A senior G.M. executive, Dane Parker, said the company was not seeking to curry favor with the new administration. Its decision, he said, was based on a fundamental, dollars-and-cents analysis of where the auto industry is headed and the cars that it expects to become best sellers in the future.
“This has been a very surreal weekend and week for me.”
So said Vlad Tenev, the chief executive of the online brokerage firm Robinhood, in a public conversation with — of all people — Elon Musk about the challenges his company has faced amid the run-up in stocks like GameStop’s, the DealBook newsletter reports.
Mr. Tenev opened up on the social network Clubhouse late on Sunday about what led Robinhood to impose curbs on trading shares in GameStop and other companies last week,
drawing outrage from customers and politicians alike.
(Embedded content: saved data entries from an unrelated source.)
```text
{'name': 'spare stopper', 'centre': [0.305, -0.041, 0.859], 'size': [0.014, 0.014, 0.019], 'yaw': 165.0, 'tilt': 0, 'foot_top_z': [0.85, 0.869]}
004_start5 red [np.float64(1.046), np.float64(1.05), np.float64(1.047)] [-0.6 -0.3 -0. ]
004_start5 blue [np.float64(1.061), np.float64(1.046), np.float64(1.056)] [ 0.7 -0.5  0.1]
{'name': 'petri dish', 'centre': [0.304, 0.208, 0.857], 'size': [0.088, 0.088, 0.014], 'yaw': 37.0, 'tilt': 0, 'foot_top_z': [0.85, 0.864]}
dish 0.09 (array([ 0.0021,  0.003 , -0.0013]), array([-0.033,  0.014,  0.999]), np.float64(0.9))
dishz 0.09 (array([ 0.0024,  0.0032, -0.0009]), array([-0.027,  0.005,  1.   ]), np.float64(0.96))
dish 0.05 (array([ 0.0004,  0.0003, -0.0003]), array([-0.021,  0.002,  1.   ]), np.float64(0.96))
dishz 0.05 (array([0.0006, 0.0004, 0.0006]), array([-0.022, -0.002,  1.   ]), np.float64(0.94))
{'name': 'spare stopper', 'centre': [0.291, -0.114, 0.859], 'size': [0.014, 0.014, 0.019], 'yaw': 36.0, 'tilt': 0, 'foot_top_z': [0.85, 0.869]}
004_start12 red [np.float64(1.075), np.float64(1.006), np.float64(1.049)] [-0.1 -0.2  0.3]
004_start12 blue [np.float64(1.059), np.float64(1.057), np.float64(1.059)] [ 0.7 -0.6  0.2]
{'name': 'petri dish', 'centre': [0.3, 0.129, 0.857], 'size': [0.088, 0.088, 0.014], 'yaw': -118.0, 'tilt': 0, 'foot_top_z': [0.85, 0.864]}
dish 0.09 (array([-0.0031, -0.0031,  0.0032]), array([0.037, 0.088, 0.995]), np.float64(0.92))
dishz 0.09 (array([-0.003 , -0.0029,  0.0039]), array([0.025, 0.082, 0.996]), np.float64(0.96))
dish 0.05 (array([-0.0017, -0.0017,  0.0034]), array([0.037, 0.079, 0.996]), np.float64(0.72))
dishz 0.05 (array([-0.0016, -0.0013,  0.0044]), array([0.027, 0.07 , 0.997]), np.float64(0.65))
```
Last Thursday, an arm of the Depository Trust and Clearing Corporation, Wall Street’s main clearinghouse for stock trades, had demanded $3 billion in additional collateral — “an order of magnitude” more than usual, Mr. Tenev said — to cover risky trades by its customers.
That demand was later reduced to about $700 million, but Robinhood was still forced to draw down credit lines from banks and raise $1 billion from existing investors.
“This was nerve-racking,” Mr. Tenev said.
Mr. Tenev said the clearinghouse’s decision was based on “an opaque formula,” but sought to dispel persistent rumors that Wall Street elites were behind the move. Mr. Musk, a noted provocateur on Twitter, asked whether “something really shady” was behind the collateral demand. “You’re getting into conspiracy theories a little bit,” Mr. Tenev answered, and added that other brokers were also asked to post additional cash.
“We had no choice, in this case,” Mr. Tenev said. “We had to conform to regulatory capital requirements.”
The Robinhood chief also disputed speculation that his brokerage firm had imposed the trading curbs to aid Wall Street partners, including the big financial firm Citadel, whose brokerage arm executes most of its trades and whose hedge fund had invested in a fellow investment firm that had been betting against GameStop’s share price.
When Mr. Musk asked whether Robinhood was “beholden” to Citadel, Mr. Tenev shot back, “That’s just false.”